In questo momento, anche se chiudessero la Calabria, la ndrangheta continuerebbe comunque a funzionare benissimo. Ha investito a Milano, in Germania, in Australia. Una volta accumulato un bottino, si interrompono le comunicazioni con San Luca, la Locride, Siderno, rimanendo autonomi. Sai che non puoi comunicare, ma continui a fare business.
U: Quali differenze tra il libro e il film?
RHO: Nel film abbiamo messo su pellicola quello che siamo riusciti a documentare con una videocamera, nel libro compaiono tratti che purtroppo non possono essere documentati, data anche l’atrocità dei contenuti.
U: Nel documentario si parla di rapporti con l’estero e della droga come fonte di guadagno maggiore. Quali altri tipi di fonti esistono?
RHO: Tutto. Residui tossici, armi, Gazprom, tutto. Investono nel circuito legale. Il presidente dell’Eurispes, Gian Maria Fara, si chiede come è possibile capire quando i soldi della ndrangheta entrano nel circuito legale. Dovresti fermare il dito del broker di borsa, mentre preme enter, al momento giusto.
U: Veniamo alle parole di Berlusconi su Mangano. Come interpretare la palese giustificazione che la gente ha dato a questa affermazione?
RHO: La gente non sa più chi è Mangano. E’ molto semplice: la gente è disinformata. Se le persone sono tampinate dalla mattina alla sera con i rumeni, gli stupri, con i crimini in villa… e Mangano chi era? Se tu fermi per strada qualcuno e chiedi “Chi è Mangano?” non lo sanno.
U: Quando c’era Silvio e Uccidete la democrazia!, due messaggi chiari passati quasi inosservati.

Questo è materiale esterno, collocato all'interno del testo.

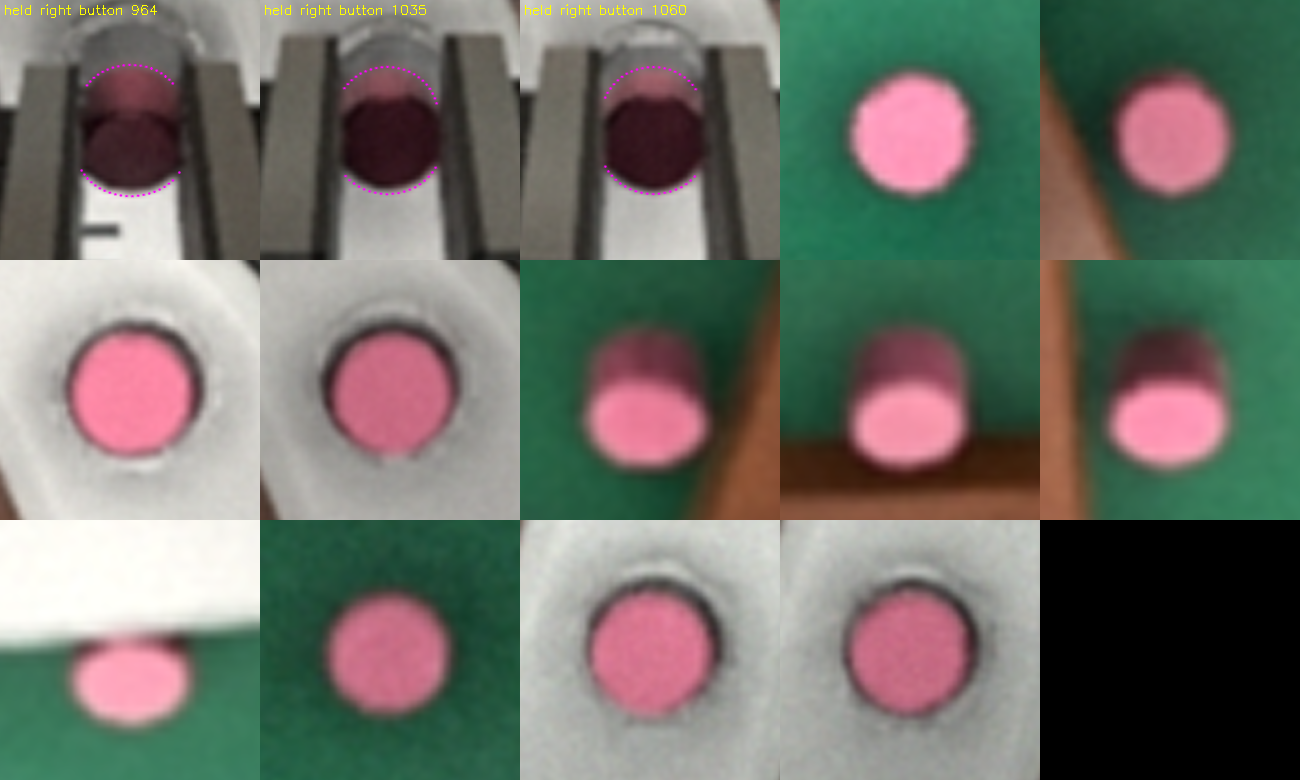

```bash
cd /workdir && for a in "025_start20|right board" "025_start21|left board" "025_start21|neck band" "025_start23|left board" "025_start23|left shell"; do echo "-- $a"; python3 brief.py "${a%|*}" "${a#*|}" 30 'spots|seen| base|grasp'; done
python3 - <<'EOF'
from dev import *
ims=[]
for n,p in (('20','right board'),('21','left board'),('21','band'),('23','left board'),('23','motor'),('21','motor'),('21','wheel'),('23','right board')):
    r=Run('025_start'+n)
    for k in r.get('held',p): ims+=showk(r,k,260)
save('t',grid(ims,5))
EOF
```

RHO: Dopo Uccidete la democrazia, siamo stati lasciati soli. Con De Aglio, abbiamo una causa per 5 milioni di euro, dal ministro Pisanu: non c’è venuto in aiuto nessuno. E’ stata una vergogna, perché è stato un broglio sotto gli occhi di tutti i giornalisti che erano in Via dell’Umiltà, insieme a me, nella sede di Forza Italia e hanno visto. Viene da chiedersi, come mai i risultati nel 2008 si sapevano già alle 18, mentre nel 2006 si sono sapute alle 3 o alle 4 del mattino.
All’epoca di Quando c’era Silvio, alcuni giornalisti, che ci accusavano di allarmismo, affermarono che quel documentario sarebbe stato un boomerang.
U: Infine, la libertà d’informazione in Italia?
RHO: Non esiste. Non esiste perché gli editori decidono cosa scrivere e cosa non scrivere, la pubblicità non deve rompere i coglioni. Se hai la disponibilità che ho io, vieni trasmesso a mezzanotte o l’una, neutralizzato. C’è poi un grosso marketing; i veri cronisti sono gente non conosciuta: la gente che sta facendo cronaca la fa sul proprio territorio a proprio rischio.
Per esempio, Rosaria Capacchione, mia carissima amica da 6 o 7 anni, racconta i casertani da una vita, è povera, non ha spazi importanti e come lei tantissimi altri.

2 commenti
Lascia un commento »

  1. […] Che la libertà d’informazione sia un’utopia, nel nostro paese, è un dato di fatto, niente di nuovo sotto il sole. Anche se Beppe Grillo raccoglie 1.350.000 firme (e la gente è pronta a sputargli addosso solo per la sua dichiarazione dei redditi), anche se la Rosaria Capacchione gira con la scorta per cercare di raccontare la camorra, anche se continuiamo a vivere nel Paese in cui Mediaset mi ricorda tanto la BTN di Lewis Prothero (”The Voice Of London” in V per Vendetta), in queste ore si sta consumando un dramma già visto: se in televisione dici che un ministro la seconda carica dello stato ha avuto contatti con la mafia, non ti preoccupi di accertarti che quel che è stato detto sia falso, bensì quereli Marco Travaglio che ha semplicemente fatto il suo lavoro. Quanto è pericoloso non poter controllare una persona, vero? U: Infine, la libertà d’informazione in Italia? RHO: Non esiste. Non esiste perché gli editori decidono cosa scrivere e cosa non scrivere, la pubblicità non deve rompere i coglioni. Se hai la disponibilità che ho io, vieni trasmesso a mezzanotte o l’una, neutralizzato. C’è poi un grosso marketing; i veri cronisti sono gente non conosciuta: la gente che sta facendo cronaca la fa sul proprio territorio a proprio rischio. (fonte) […]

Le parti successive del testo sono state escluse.